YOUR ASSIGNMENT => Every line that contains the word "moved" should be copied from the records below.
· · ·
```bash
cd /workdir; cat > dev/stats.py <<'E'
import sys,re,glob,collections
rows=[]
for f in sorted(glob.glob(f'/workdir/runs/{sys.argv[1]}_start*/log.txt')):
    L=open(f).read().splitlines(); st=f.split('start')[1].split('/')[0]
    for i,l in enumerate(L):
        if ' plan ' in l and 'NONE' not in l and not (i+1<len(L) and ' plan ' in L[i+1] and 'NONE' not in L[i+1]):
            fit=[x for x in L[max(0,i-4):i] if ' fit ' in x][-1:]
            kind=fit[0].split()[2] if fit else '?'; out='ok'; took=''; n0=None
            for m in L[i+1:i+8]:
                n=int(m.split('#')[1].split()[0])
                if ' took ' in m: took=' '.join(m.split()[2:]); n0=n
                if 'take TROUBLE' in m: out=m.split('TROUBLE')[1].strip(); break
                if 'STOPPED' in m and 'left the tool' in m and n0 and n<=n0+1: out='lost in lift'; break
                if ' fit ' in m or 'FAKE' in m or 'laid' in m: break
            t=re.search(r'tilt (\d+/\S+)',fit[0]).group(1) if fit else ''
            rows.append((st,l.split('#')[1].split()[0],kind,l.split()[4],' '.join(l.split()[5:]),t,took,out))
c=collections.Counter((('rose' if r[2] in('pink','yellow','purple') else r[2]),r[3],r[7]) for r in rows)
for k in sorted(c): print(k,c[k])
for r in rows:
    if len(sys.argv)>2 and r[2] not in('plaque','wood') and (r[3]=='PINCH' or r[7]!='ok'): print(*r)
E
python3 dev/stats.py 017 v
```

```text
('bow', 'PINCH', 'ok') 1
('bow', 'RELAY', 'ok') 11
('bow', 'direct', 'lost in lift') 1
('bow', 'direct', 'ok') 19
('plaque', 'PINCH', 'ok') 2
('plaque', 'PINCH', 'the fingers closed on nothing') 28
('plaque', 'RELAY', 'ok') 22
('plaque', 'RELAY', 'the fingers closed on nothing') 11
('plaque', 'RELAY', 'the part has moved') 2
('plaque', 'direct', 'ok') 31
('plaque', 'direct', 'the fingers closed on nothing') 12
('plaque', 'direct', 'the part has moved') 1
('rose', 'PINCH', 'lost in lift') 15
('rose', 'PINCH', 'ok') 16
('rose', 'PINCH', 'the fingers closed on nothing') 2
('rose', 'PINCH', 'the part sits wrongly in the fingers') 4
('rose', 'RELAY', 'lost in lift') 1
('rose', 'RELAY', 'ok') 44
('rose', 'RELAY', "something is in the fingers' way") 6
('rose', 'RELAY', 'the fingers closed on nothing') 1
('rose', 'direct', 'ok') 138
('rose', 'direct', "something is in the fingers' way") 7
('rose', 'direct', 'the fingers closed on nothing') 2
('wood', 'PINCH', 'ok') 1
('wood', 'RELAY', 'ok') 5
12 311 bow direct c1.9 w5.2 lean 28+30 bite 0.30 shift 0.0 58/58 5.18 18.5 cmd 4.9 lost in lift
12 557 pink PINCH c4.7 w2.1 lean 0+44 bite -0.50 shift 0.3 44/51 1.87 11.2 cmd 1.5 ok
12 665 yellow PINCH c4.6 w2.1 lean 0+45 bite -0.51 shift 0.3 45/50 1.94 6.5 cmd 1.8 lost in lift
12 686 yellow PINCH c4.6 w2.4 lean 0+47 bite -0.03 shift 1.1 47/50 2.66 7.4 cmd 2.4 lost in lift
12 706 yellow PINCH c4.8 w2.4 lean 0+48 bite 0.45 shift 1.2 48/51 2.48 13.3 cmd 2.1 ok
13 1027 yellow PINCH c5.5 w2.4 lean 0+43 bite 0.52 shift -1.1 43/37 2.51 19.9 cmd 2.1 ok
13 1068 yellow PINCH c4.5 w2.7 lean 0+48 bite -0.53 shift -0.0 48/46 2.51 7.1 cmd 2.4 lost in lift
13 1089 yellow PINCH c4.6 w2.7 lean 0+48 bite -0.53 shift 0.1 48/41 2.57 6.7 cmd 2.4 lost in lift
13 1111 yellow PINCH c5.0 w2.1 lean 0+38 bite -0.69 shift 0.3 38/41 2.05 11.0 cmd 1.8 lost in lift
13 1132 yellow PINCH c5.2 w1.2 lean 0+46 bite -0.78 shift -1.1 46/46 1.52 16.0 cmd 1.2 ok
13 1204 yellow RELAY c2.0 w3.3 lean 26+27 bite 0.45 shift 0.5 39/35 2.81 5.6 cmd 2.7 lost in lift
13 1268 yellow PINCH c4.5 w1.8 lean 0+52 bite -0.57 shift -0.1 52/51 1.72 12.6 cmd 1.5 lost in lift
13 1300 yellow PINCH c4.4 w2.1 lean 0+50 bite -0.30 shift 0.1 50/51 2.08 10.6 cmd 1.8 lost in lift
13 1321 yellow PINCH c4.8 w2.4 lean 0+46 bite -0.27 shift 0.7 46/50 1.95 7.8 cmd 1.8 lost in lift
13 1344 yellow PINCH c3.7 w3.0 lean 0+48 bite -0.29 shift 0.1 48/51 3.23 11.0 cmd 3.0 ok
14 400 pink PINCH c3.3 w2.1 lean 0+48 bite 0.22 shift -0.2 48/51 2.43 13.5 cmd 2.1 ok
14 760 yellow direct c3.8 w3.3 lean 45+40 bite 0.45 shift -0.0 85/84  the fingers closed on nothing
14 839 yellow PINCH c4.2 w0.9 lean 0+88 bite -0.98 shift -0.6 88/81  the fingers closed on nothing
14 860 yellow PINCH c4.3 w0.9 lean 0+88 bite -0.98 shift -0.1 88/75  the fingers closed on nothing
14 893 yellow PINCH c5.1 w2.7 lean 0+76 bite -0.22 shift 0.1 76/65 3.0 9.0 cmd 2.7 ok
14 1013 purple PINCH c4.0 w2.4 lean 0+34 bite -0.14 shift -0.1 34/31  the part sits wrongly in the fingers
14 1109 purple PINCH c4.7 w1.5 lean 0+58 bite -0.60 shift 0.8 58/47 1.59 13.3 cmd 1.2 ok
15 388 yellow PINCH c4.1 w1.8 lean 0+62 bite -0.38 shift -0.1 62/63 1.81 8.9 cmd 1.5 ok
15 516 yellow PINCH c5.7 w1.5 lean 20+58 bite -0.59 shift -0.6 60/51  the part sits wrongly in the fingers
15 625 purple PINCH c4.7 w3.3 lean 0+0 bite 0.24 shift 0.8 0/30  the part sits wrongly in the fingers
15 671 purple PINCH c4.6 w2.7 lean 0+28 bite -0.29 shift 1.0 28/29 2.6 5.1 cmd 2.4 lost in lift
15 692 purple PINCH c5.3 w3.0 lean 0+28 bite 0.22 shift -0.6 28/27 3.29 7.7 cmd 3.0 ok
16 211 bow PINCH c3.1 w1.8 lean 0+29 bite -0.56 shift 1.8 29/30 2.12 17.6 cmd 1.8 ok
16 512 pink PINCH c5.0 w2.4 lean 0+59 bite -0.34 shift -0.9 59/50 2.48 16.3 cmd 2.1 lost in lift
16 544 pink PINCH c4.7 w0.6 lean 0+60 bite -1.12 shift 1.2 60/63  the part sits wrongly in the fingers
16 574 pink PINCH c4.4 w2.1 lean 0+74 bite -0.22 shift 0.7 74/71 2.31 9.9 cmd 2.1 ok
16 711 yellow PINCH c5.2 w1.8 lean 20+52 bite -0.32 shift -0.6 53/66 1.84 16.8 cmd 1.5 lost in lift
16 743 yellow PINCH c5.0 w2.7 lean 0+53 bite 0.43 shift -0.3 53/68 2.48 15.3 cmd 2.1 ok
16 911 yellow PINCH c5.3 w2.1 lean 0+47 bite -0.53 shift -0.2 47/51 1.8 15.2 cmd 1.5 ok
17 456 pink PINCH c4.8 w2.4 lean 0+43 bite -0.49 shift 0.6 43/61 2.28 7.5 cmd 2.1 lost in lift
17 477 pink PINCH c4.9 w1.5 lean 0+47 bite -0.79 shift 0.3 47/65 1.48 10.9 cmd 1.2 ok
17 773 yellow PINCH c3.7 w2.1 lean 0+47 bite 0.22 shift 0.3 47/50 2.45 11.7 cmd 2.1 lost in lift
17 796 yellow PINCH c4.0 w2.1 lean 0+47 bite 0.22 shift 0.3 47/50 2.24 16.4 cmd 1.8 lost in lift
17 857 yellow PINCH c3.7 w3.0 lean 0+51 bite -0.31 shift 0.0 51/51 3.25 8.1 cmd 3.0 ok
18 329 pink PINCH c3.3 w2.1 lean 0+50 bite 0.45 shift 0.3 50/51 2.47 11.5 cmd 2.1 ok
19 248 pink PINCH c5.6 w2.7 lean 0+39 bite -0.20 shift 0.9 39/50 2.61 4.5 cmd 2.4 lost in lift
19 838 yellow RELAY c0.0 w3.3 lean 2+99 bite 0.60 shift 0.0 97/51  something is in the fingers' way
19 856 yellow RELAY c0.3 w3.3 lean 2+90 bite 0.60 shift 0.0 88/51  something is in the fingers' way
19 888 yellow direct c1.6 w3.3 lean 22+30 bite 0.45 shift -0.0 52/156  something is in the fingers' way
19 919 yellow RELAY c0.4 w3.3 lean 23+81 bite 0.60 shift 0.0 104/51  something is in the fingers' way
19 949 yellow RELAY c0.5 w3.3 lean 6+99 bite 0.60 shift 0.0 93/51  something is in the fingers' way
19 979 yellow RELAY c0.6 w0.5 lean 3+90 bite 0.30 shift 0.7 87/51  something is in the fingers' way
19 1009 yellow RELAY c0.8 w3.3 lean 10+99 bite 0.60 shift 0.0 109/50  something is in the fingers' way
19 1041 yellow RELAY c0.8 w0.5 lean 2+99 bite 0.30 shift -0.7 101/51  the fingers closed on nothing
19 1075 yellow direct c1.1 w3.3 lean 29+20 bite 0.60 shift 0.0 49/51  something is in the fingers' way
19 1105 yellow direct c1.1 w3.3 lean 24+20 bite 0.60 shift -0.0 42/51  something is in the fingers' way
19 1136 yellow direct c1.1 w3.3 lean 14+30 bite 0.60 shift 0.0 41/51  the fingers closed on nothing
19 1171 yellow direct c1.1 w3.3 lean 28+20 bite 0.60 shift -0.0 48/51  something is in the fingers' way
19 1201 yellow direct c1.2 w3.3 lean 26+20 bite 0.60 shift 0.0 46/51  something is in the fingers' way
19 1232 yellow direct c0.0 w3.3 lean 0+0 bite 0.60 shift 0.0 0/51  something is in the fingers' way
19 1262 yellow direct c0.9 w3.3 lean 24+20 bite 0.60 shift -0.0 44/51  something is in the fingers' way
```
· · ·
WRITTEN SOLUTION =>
('plaque', 'RELAY', 'the part has moved') 2
('plaque', 'direct', 'the part has moved') 1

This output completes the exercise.